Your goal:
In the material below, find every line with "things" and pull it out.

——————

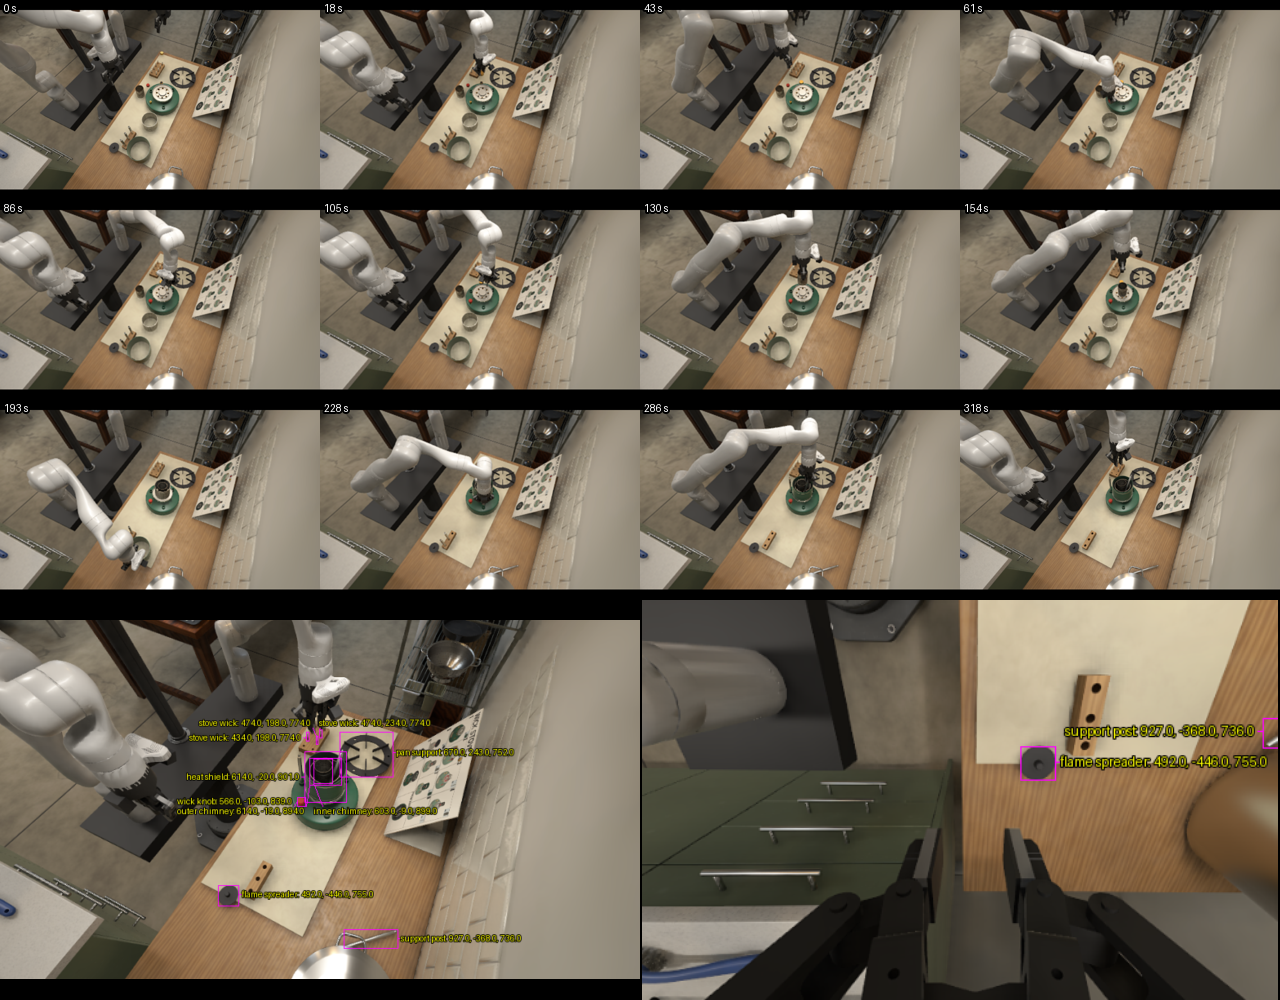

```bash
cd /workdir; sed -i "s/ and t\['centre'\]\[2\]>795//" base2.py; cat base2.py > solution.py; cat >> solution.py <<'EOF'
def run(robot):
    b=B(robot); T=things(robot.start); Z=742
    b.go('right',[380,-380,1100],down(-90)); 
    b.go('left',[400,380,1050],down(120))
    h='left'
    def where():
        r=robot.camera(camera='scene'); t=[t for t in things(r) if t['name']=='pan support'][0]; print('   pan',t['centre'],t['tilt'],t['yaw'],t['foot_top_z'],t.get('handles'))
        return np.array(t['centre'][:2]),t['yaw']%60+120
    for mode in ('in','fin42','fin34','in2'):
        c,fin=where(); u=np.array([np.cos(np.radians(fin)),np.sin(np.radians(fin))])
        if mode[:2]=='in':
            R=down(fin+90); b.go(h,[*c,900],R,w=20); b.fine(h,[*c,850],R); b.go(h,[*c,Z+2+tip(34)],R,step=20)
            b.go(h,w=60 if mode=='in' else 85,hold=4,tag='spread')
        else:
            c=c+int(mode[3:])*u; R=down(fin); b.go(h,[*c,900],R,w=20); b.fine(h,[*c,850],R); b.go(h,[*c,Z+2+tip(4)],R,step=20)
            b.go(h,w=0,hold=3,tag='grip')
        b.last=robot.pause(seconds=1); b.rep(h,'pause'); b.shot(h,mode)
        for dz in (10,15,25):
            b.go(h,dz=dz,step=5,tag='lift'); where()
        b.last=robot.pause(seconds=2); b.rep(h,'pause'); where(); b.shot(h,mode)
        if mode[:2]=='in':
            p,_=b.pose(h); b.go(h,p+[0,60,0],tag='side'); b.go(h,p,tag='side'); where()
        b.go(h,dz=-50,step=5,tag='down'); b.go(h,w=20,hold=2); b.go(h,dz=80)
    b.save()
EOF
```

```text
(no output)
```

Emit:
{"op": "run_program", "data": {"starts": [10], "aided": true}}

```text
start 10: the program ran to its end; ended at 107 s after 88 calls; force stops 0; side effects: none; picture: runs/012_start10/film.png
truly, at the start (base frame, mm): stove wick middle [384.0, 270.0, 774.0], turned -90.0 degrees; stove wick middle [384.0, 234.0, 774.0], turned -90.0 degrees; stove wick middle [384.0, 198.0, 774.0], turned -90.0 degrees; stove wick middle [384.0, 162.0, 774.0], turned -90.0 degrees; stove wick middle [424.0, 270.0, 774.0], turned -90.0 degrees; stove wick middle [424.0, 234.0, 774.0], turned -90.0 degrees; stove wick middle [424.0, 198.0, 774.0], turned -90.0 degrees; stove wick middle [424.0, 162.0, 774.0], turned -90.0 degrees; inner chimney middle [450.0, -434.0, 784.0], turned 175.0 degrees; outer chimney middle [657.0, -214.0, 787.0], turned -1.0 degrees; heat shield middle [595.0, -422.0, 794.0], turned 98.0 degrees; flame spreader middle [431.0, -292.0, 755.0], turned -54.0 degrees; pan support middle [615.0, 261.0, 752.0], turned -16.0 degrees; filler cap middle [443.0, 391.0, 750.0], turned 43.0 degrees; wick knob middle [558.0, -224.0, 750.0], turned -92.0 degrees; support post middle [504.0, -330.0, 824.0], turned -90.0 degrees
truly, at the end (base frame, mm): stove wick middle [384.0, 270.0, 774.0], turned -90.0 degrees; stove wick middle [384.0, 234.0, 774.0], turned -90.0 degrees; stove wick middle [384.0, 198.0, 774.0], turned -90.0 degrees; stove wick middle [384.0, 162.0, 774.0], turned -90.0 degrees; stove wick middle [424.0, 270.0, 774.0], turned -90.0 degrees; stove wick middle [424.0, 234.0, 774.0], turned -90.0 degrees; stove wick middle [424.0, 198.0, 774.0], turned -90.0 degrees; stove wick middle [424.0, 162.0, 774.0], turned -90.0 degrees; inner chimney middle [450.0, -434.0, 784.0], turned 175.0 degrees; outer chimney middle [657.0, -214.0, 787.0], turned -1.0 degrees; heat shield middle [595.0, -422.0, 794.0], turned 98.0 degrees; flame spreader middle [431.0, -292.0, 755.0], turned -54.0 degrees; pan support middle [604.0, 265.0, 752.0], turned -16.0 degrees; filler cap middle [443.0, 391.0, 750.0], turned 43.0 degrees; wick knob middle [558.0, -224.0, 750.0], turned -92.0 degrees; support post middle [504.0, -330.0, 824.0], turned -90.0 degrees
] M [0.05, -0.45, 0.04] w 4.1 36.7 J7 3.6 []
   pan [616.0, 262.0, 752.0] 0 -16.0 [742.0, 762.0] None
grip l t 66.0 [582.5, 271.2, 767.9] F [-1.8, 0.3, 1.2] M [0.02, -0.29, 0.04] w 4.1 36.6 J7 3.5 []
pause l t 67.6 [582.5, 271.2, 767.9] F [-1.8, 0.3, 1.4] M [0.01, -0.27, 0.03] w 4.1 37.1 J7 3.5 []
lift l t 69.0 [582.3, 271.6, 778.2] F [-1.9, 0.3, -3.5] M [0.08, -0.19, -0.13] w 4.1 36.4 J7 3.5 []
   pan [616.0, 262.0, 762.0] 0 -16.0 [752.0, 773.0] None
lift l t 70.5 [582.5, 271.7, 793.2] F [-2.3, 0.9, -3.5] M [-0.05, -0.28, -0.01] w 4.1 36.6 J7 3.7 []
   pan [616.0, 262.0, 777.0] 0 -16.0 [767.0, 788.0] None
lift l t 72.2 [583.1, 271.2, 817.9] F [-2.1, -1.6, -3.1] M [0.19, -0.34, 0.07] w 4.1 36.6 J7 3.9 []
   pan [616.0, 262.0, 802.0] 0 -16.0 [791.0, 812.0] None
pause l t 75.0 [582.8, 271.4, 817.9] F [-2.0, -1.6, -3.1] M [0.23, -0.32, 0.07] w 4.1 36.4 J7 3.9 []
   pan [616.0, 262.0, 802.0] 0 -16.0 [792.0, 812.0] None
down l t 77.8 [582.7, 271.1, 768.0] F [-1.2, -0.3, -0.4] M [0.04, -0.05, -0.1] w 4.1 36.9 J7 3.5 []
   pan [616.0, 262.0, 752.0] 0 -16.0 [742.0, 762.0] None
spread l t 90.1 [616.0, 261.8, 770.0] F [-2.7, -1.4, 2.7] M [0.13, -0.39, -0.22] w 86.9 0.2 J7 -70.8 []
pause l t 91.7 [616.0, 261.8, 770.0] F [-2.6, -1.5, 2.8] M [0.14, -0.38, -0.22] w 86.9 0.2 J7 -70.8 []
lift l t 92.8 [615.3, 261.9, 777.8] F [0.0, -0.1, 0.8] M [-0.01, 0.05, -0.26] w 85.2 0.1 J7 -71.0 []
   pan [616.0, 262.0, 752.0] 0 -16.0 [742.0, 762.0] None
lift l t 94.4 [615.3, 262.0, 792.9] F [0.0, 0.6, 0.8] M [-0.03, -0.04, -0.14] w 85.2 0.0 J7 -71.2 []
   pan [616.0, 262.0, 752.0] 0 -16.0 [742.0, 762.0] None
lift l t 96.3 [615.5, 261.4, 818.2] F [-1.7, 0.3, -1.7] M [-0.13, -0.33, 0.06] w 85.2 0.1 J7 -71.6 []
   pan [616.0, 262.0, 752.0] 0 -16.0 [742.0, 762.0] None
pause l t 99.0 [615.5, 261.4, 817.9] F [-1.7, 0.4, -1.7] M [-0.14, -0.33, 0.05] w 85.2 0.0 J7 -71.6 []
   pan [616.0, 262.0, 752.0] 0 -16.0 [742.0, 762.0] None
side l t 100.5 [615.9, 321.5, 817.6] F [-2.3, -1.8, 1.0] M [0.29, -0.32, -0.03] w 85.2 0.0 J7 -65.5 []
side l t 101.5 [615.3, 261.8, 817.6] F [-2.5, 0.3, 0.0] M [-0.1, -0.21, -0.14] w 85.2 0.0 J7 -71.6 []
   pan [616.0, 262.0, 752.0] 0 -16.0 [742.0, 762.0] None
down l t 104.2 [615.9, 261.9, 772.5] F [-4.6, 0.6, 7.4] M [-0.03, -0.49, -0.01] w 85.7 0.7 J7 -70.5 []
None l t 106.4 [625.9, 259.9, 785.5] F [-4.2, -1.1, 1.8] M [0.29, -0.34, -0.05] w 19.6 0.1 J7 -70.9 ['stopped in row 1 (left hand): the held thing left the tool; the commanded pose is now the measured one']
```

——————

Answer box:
    b=B(robot); T=things(robot.start); Z=742
        r=robot.camera(camera='scene'); t=[t for t in things(r) if t['name']=='pan support'][0]; print('   pan',t['centre'],t['tilt'],t['yaw'],t['foot_top_z'],t.get('handles'))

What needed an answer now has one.